Much attention has focused on how the Henry Hub, La., cash market for natural gas will influence world gas markets when the US begins exporting LNG. But an “equal if not greater concern” should be how gas markets in the rest of the world will affect Henry Hub pricing, said analysts in the PIRA Energy Group in New York.
Based on a study released in June, they said Henry Hub spot prices “will become significantly more volatile once US LNG exports begin, and the more export capacity that is approved and built, the greater the volatility will be.” With US LNG exports expected to crest at 9 bcfd by 2925, PIRA analysts said, “The call on US gas production will account for 5-15% of the total.”
The PIRA study said issues ranging from Russian gas production and seasonal gas use in a storage-short Europe to Japanese nuclear policy and bearable gas prices in Asia will impact Henry Hub prices “much the way issues in the Mideast or West Africa influence crude oil prices.” Price volatility at Henry Hub will be influenced by LNG-related changes in the supply and demand balances within the North American market. “The timing of new supply, combined with domestic gas demand growth from low Henry Hub prices and the stability of LNG production, add significant layers of complexity” to price movements, said PIRA analysts.
Ira Joseph, executive director of PIRA’s Global Gas Group, said, “The changing dynamic in the market is that the fairly insular world of North American gas markets and Henry Hub pricing will be immediately exposed to supply, demand, inventory, and pricing issues in other parts of the world.”
According to PIRA, a global network of buyers and sellers will integrate North American LNG supplies within existing portfolios and impose a completely new dynamic on North American gas markets. Foreign buyers will pay a premium to Henry Hub to acquire North American LNG, but they will seek a discount relative to their current primary sources as well.
“Just as North American regional demand affects the price of Henry Hub, so will underlying and seasonal demand in markets stretching from the UK to China. Domestic end-users and seasonal storage injectors must compete with higher-priced foreign destinations,” analysts said.
Just as important, they said, “These LNG buyers are not necessarily passive cargo recipients. Rather, many of them will be actively involved in the supply chain that can directly influence North American gas markets through their continuous interaction in the following key areas: sourcing feedgas, utilizing liquefaction, transporting LNG, and deciding on where to ship cargos.”
Open US market
The open nature of the North American gas market is uniquely attractive to foreign buyers because it allows them unprecedented reach within the entire LNG value chain. “This wide-ranging penetration combines with their engagement with other global LNG producers to herald a reconfiguration of the entire LNG business. The biggest question is who in the North American energy industry will benefit from this new interest and who ought to plan their defense strategy well in advance,” PIRA analysts said.
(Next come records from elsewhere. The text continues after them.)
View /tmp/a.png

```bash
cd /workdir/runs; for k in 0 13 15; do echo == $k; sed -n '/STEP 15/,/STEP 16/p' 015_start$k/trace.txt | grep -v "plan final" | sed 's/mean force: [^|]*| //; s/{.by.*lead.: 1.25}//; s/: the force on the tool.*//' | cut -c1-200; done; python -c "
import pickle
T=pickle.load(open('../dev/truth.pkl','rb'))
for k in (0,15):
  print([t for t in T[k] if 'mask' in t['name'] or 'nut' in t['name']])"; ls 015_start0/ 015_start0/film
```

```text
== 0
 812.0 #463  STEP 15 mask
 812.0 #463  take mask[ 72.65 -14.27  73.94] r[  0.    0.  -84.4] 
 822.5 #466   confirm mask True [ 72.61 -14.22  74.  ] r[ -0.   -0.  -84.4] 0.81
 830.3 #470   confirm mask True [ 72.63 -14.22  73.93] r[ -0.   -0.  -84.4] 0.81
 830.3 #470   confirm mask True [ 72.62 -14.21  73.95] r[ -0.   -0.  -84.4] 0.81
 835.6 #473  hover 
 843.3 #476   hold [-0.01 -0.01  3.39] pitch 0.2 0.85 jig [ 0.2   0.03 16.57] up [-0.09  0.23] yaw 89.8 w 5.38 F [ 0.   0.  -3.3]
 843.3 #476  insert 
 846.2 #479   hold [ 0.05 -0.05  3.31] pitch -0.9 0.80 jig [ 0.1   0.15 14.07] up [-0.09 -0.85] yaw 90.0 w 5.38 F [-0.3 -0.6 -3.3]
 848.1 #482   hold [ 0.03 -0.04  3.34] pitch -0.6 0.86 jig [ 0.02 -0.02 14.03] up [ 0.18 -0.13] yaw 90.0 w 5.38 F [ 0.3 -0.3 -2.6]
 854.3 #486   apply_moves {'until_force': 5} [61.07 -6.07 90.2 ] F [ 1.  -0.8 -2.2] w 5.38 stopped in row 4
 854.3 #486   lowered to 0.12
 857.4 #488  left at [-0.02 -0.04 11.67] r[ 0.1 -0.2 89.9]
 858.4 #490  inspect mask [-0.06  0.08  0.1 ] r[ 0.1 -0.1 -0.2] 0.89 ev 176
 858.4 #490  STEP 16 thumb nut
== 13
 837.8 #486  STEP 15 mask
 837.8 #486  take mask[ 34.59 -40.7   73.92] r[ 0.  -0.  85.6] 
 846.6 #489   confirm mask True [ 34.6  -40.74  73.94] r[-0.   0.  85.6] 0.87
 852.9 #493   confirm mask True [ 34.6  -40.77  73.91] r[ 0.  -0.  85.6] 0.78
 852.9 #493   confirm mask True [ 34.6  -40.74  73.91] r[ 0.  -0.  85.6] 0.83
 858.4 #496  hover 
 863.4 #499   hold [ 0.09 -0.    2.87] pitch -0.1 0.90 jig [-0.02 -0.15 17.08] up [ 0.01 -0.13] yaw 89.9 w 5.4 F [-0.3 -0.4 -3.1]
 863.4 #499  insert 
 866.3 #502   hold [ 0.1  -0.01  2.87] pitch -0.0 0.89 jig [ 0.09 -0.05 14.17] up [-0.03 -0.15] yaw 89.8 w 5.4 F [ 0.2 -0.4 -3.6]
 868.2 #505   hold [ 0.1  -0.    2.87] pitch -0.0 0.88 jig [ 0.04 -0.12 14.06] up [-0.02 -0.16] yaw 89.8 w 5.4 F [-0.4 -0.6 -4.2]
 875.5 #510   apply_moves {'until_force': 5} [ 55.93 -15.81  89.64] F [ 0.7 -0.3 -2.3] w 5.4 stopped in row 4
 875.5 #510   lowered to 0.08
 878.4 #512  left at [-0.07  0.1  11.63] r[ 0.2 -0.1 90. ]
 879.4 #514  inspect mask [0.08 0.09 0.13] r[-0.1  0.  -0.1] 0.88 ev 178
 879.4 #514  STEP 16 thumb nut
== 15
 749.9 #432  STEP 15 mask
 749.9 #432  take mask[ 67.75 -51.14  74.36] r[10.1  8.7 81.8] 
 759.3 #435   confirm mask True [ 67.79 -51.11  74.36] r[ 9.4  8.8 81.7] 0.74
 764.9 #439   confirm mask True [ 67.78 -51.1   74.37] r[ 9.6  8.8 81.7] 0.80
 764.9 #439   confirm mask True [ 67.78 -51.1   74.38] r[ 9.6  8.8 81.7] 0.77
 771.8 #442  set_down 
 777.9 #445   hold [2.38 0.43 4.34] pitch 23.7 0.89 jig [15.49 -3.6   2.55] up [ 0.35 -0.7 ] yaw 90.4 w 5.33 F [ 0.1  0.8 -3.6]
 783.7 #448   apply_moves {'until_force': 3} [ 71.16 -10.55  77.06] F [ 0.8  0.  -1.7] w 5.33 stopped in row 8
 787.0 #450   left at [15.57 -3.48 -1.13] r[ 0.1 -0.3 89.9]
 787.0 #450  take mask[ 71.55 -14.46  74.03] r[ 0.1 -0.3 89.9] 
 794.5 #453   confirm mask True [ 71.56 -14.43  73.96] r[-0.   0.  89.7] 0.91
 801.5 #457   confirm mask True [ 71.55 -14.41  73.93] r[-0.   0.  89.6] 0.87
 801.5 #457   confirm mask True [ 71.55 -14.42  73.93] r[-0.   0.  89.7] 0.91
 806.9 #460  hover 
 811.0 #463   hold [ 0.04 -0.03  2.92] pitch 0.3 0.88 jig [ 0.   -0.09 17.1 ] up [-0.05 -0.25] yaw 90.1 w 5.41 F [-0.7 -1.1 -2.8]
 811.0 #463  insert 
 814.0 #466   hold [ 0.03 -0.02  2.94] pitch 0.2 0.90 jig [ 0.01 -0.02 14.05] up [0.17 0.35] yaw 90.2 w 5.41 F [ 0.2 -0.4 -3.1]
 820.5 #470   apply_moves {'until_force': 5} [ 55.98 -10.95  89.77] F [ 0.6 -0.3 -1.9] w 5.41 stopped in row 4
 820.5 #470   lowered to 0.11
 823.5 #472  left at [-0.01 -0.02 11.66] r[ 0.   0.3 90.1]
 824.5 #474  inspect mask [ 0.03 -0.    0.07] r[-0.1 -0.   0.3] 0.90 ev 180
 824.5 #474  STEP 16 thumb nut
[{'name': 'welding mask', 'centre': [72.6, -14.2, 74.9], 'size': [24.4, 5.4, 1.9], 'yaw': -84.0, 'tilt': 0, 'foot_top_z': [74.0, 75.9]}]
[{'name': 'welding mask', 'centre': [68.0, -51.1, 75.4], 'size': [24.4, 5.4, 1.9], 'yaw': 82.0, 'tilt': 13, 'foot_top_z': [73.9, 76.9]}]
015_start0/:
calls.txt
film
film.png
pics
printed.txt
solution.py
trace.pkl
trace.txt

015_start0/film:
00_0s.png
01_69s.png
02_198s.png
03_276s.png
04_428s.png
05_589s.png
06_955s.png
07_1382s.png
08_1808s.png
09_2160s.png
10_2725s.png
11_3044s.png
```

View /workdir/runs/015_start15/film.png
“It is easy to see that LNG exports will tie the North American gas market directly to an assortment of buyers worldwide. More difficult to see is what issues lie beneath the surface; namely, how LNG buyers’ relationship with alternative liquefaction projects elsewhere and how evolving international gas pricing can impact North America even after the LNG plants have commenced operation,” said analysts. “Competing projects elsewhere can have a meaningful impact because most buyers of North American LNG will have the flexibility to continually select competing offers and cut back on purchases from North America when necessary, whether temporarily, seasonally, or indefinitely. As a result, production, injections, withdrawals, and the Henry Hub price—not to mention the very viability of liquefaction projects—stand to be affected.”
Once LNG exports occur en masse in North America, the interaction between global gas prices and the Henry Hub price will be bi-directional. PIRA analysts said. “The simple rule of supply and demand dictates that, ceteris paribus, LNG exports in substantial quantity will disrupt the status quo of the North American gas market. Some will win and some will lose.”